The clean materials are transferred to another section for further processing.
To keep the non-magnetic items from mixing in with the ferrous metals, the pulley moves in a constant motion. Its momentum sends the materials to fall away from the area collecting metals.

magnetic_head_pulley_Sketch.gif
This is an image of a magnetic head pulley. A divider is located directly below the pulley, allowing a quick separation of waste particles.


Permanent magnets work as a recycling system, dividing materials into three types: aluminum, plastic and ferrous metal.
A second method used in removing metal from non-magnetic items is the "metal recovery." It is made of magnetic properties that allow it to pick up bits of metal.
Magnetic traps also play a crucial role in dividing ferrous materials. This device is suitable for liquid lines in order to purify them. The trap is submerged and it picks up smaller pieces of iron still left remaining in the liquid.
From the toys' adventure through the landfill, their discovery of the magnets presents a deeper meaning behind physics. They understood the simple idea of magnetic properties.

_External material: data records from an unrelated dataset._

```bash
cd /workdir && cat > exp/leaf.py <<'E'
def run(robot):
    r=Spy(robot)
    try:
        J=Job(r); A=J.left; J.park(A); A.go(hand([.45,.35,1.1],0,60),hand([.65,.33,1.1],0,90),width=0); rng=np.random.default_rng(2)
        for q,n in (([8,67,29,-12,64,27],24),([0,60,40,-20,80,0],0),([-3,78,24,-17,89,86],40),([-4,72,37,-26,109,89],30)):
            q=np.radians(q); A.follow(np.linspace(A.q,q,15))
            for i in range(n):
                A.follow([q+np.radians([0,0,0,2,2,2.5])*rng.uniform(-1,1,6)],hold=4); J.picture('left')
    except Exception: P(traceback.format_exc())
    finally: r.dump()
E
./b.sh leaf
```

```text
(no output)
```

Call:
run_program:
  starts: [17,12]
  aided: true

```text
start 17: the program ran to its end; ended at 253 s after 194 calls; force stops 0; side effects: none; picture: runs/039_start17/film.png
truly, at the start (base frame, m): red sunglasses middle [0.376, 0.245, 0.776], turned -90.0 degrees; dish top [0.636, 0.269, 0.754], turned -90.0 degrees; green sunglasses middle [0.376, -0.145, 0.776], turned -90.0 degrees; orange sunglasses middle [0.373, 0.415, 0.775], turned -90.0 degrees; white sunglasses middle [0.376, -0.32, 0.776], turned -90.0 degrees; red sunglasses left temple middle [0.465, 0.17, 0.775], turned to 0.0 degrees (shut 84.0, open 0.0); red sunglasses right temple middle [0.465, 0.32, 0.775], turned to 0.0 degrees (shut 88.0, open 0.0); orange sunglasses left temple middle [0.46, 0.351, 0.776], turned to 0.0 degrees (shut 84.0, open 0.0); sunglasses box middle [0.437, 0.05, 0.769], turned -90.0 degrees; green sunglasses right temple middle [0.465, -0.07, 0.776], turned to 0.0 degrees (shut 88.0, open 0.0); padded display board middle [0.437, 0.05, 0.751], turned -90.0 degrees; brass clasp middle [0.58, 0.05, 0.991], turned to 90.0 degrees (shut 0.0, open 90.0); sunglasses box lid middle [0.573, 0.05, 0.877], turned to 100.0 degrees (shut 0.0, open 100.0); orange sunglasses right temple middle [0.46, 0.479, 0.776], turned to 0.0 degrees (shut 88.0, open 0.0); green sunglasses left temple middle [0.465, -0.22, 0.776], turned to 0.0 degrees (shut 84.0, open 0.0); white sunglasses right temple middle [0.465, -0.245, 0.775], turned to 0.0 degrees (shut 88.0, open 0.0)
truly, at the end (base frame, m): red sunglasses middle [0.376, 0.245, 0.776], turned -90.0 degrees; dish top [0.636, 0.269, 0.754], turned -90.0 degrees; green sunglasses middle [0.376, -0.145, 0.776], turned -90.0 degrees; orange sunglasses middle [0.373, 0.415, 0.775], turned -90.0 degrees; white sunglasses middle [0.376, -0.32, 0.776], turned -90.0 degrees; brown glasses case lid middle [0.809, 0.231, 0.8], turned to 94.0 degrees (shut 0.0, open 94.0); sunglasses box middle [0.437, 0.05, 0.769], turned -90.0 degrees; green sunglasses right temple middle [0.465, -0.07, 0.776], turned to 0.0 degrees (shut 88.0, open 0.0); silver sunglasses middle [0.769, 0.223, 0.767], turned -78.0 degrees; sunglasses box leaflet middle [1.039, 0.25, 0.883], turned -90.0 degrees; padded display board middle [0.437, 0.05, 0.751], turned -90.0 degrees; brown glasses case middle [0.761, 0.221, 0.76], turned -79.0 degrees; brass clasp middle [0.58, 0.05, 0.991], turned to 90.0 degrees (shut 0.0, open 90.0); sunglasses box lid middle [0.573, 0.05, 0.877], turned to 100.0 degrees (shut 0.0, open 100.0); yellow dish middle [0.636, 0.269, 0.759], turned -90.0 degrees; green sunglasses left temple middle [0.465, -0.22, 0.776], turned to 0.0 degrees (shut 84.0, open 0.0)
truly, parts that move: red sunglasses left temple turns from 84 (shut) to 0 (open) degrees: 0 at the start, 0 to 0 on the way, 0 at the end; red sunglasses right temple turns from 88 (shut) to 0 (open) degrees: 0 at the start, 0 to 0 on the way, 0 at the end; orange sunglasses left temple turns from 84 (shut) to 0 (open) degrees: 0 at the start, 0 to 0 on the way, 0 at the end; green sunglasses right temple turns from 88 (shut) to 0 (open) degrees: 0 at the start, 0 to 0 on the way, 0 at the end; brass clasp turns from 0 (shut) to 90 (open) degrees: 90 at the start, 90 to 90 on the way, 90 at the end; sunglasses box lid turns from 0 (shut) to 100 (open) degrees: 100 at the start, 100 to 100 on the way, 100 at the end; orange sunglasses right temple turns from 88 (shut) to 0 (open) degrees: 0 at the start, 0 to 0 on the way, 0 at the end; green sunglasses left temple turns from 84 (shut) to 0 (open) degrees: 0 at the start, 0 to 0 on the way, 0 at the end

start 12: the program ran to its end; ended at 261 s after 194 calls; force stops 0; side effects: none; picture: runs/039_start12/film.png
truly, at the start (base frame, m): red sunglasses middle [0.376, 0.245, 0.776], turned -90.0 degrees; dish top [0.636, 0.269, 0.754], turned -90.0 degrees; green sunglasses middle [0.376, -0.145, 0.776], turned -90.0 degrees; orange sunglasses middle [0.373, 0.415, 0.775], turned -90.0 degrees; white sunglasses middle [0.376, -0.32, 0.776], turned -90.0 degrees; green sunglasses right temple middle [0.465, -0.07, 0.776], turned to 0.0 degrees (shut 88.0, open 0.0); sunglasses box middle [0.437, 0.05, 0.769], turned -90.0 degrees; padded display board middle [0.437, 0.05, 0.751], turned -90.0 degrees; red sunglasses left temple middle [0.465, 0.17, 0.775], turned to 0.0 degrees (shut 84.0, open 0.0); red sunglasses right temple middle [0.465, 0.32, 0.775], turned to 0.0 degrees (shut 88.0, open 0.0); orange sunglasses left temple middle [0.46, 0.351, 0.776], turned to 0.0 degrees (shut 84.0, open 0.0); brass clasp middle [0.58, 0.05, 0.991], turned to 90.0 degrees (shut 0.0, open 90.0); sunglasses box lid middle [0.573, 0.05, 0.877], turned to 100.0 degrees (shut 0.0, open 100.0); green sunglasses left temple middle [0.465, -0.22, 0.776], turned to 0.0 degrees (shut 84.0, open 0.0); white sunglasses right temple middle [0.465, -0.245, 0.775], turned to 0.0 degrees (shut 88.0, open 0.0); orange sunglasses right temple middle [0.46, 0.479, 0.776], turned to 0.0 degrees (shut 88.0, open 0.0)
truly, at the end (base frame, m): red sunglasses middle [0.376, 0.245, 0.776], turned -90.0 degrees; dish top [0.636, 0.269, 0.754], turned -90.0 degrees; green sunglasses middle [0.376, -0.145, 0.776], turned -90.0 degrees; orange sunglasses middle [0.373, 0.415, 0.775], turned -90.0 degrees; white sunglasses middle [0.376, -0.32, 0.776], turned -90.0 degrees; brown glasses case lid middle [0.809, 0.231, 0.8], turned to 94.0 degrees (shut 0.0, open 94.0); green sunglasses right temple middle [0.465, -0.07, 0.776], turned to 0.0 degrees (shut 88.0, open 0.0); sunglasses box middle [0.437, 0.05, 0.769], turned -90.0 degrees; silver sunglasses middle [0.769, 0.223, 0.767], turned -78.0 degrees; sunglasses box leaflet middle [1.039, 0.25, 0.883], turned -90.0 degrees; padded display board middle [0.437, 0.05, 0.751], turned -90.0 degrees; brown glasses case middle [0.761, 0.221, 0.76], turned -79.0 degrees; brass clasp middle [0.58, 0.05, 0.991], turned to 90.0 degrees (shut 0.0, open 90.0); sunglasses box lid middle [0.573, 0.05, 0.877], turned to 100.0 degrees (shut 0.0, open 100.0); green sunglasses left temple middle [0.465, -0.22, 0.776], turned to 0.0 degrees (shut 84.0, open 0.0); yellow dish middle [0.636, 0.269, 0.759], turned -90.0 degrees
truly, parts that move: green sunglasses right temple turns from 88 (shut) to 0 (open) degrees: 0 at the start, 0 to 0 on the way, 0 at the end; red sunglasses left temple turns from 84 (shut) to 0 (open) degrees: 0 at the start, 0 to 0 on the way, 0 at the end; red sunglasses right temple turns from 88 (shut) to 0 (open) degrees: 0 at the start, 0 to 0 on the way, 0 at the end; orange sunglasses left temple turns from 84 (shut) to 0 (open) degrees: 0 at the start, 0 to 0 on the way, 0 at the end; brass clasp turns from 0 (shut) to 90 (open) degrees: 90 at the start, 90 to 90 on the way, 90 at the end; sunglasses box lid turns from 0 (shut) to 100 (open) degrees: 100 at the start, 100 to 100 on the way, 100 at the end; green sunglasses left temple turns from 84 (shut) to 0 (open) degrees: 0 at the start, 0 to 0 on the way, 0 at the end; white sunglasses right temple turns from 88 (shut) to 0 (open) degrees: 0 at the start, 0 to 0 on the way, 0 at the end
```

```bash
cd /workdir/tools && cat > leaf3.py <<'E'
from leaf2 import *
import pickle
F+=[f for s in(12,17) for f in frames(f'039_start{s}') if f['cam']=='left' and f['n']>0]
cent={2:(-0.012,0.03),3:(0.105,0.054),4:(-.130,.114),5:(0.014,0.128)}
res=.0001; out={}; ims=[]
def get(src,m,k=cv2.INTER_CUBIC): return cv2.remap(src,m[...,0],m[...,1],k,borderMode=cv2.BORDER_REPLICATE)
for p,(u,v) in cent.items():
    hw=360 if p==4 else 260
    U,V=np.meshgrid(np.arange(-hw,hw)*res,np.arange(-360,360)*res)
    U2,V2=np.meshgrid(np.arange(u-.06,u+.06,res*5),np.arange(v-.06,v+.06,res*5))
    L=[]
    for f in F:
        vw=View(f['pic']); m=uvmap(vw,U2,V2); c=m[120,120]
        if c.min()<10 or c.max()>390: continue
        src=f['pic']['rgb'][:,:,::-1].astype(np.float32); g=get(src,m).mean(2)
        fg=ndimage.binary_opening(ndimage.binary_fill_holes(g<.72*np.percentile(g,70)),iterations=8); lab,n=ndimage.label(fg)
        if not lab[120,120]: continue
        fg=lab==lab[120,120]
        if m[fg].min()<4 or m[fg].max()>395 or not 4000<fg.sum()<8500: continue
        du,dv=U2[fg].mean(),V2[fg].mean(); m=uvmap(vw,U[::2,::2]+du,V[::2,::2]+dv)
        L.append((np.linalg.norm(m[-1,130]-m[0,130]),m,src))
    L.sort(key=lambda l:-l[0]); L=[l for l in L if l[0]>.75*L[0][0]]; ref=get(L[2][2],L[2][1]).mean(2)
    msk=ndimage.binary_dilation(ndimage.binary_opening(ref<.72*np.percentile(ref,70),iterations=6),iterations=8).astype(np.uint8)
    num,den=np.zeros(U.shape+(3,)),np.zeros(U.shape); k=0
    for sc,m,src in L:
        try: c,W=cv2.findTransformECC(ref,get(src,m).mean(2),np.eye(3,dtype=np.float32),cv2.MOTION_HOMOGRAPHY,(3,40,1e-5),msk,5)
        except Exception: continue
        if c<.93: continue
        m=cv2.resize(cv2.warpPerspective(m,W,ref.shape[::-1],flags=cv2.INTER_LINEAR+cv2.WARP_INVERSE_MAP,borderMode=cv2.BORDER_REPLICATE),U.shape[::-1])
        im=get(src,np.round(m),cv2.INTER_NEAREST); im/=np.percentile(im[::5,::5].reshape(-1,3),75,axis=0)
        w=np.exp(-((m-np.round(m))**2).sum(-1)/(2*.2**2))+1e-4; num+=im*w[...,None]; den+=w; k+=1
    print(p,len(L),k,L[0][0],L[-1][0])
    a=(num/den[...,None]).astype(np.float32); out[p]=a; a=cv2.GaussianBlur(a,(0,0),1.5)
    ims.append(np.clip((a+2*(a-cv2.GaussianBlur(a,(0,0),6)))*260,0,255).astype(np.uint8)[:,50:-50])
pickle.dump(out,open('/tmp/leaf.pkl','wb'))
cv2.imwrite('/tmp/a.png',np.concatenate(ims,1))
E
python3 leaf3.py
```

The scene from the film reveals another aspect in that people have recognized the source of the domains, magnetic fields, and its power.


Additional Website:

http://www.iqsdirectory.com/industry/recycling_equipment/index.htm



Magnets used in Waste Separation

Works Cited

Capel, Claudine. “Waste Sorting- A Look at the Separation and Sorting Techniques in

Today’s European Market.” Waste Management World 16 March 2011

<“http://www.waste-management-world.com/index/display/article-display/339838/articles/waste-management-world/volume-9/issue-4/features/waste-sorting-a-look-at-the-separation-and-sorting-techniques-in-todayrsquos-european-market.html”>.
Best Practice in Glass Recycling.” CWC Nov. 1996. 13 March 2011

<“http://www.cwc.org/gl_bp/gbp2-0301.htm”>.

“End-of-Life Vehicle Management: Salvage Facilities and Vehicle Shredders.” EDF

16 March 2011

<“http://www.edf.org/documents/892_GC_salvage.htm”>.


Works Cited

Capel, Claudine. “Waste Sorting- A Look at the Separation and Sorting Techniques in

Today’s European Market.” Waste Management World 16 March 2011

<“http://www.waste-management-world.com/index/display/article-display/339838/articles/waste-management-world/volume-9/issue-4/features/waste-sorting-a-look-at-the-separation-and-sorting-techniques-in-todayrsquos-european-market.html”>.
Best Practice in Glass Recycling.” CWC Nov. 1996. 13 March 2011

<“http://www.cwc.org/gl_bp/gbp2-0301.htm”>.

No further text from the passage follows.